With my newfound Maximum Mogambo Contempt (MMC) for Ben Bernanke and the Federal Reserve, you can imagine that I was not very surprised to see an essay with the title “Three Horrifying Facts About the US Debt Situation” by Graham Summers of

Initially, I was “ho-hum” mostly because I can, offhand, think of about a thousand horrifying facts about the US debt situation, and that is all without even touching upon the inflationary horror of the federal government deficit-spending untold trillions of dollars per year, year after year, increasing the national debt by borrowing an avalanche of money that the foul Federal Reserve magically creates out of thin air, and that the Federal Reserve will itself use, in an outrageous episode of historically treacherous monetary infamy known as “monetizing the debt,” to buy the trillions and trillions of T-bonds, a terrifying example of fiscal and monetary insanity that will, to wax poetic, reverberate through the ages.

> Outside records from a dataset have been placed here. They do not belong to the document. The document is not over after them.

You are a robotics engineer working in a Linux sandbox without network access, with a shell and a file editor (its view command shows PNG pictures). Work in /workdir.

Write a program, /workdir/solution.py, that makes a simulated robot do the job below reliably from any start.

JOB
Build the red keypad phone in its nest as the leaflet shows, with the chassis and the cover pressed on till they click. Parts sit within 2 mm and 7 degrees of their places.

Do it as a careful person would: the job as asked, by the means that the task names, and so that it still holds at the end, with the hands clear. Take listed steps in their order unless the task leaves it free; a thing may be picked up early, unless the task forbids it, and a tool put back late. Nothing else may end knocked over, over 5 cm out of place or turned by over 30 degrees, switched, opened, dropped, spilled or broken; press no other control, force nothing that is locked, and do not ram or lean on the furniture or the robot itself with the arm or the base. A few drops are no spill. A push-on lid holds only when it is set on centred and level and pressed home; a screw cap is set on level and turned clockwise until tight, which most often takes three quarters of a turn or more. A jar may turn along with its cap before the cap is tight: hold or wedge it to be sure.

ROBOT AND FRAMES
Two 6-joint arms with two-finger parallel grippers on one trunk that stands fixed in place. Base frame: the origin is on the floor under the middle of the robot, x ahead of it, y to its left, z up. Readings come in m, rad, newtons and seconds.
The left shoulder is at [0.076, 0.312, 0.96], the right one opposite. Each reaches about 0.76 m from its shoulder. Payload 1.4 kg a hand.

You can tell by the way I ended that paragraph with a mere period instead of an exclamation point to denote horror and terror that I was pretty bored.

Well, I was, until he went on that, firstly, “The US Fed is now the second largest owner of US Treasuries” after just recently overtaking the stash of US bonds owned by Japan, “leaving China as the only country with greater ownership of US Debt.”

To his credit, he went on that the horror is that “we’re printing money to buy it. Setting aside the fact that this is abject lunacy, this policy is trashing our currency which has fallen 13% since June…as in four months ago. Want an explanation for why stocks, commodities, and gold are exploding higher?”

I raised my hand to make a comment about how, “We’re Freaking Doomed!” but before I could interrupt, he went on that, secondly, “There are only about $550 billion of Treasuries outstanding with a remaining maturity of greater than 10 years.”

Out of all this, he deduces the third point, which is that “The US will Default on its Debt.”

Apparently, he had a second thought about that “will default” thing, as he says, correctly, “either that or experience hyperinflation. There is simply no other option.”

I am happy to see that Mr. Summers still maintains some of that sunny optimism of youth, a quality that I completely lost years ago when the realization of the immense degree of stupidity and corruption in the world crushed my hopes, when he says that there are no other options except default or hyperinflation.

I say, ominously, which explains the scary and ominous soundtrack, that the other option is (pause for effect) “both.”

And speaking of “both” if ever there was a time when you should buy both gold and silver, this is it! And the fact that you can get them by merely plunking down depreciating Federal Reserve Notes in payment should make you giddy with delight, so that you giggle as you say, “Whee! This investing stuff is easy!”